Ida, though, wasn’t quite ready to join the party and remained apart, nervously fingering her bracelet as she watched Karl reach the ancient church the Knights had built above the village.
‘Have you seen the sharpening stone?’ a voice called behind her.
She turned. Her father had come out of the slaughterhouse, cleaning a knife on a piece of cloth. When he saw her face he said, ‘I told you, you’ve nothing to worry about.’ He hobbled over to her and sat down beside her – always a struggle with his wooden leg. He’d lost his own defending East Prussia from the Russians in 1914 at the battle of Tannenberg. ‘Paul will be fine. The army’s in control. It will be over soon.’
Ida knew he wasn’t telling her what she wanted to hear. ‘It’s in the kitchen,’ she said, ‘in the drawer to the right of the sink.’
Günter grabbed the iron railing and pulled himself up again.

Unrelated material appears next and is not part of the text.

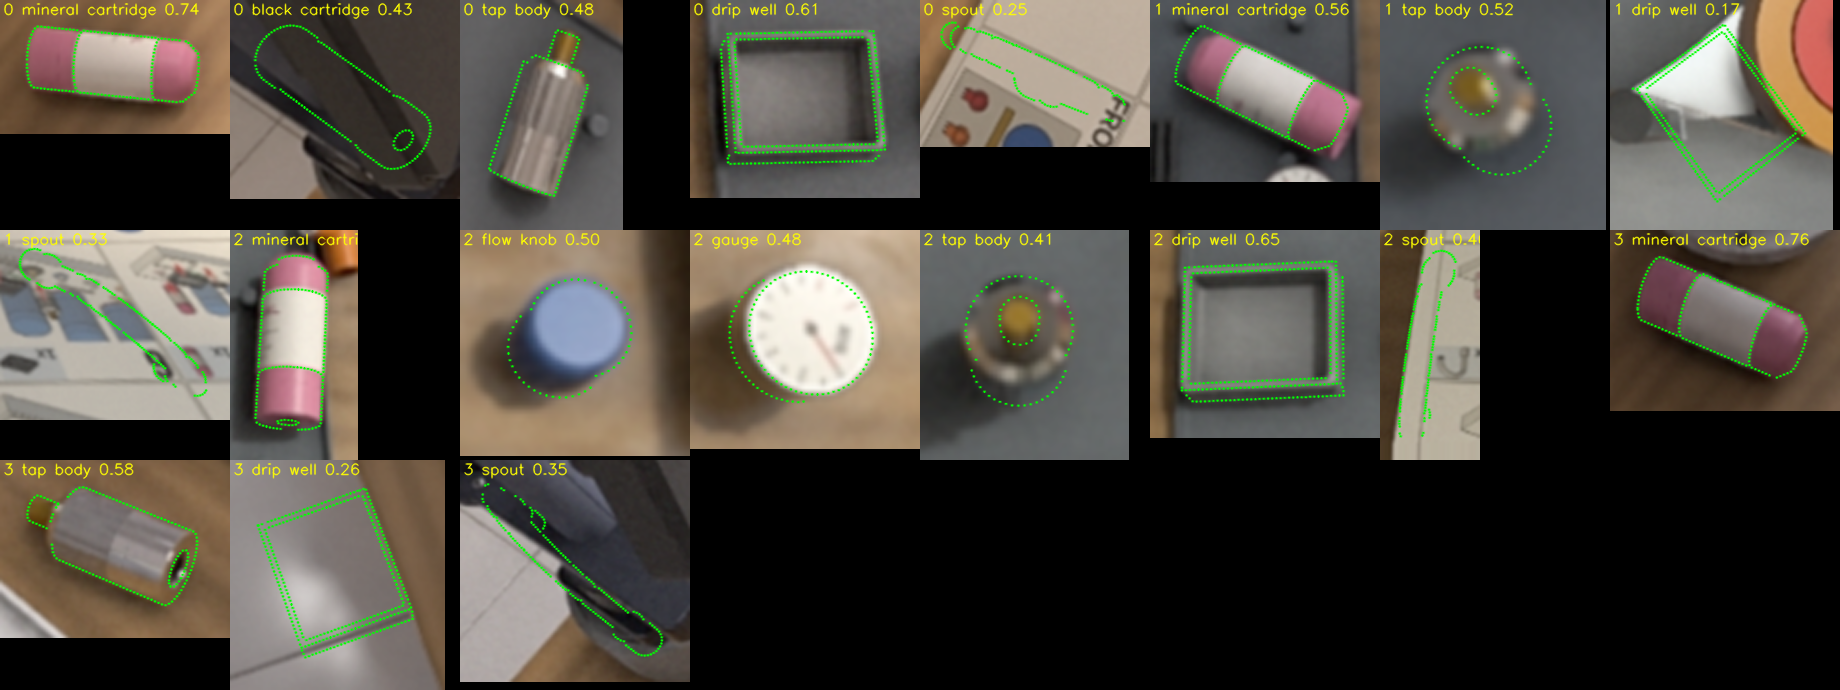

‘I’ll tell one of the children to clean the slaughterhouse,’ she said. ‘Go and join the men when you’ve finished. I must start cooking.’
‘We’ll do it together, over the fire pit. It’s you who should join the party. Come on! Up!’ He spoke to her as if she were still a child, but she stood up and straightened her dress, forced herself to smile and went out on to the square.
‘Ida!’
Romy, Werner’s mother, was coming towards her. Günter rolled his eyes and turned away.
‘Mr Badura was just telling me you managed to buy some cloth when you went to Königsberg last week. I was wondering if you had any left over – I’m trying to finish a blanket for my cousin. She’s expecting next month.’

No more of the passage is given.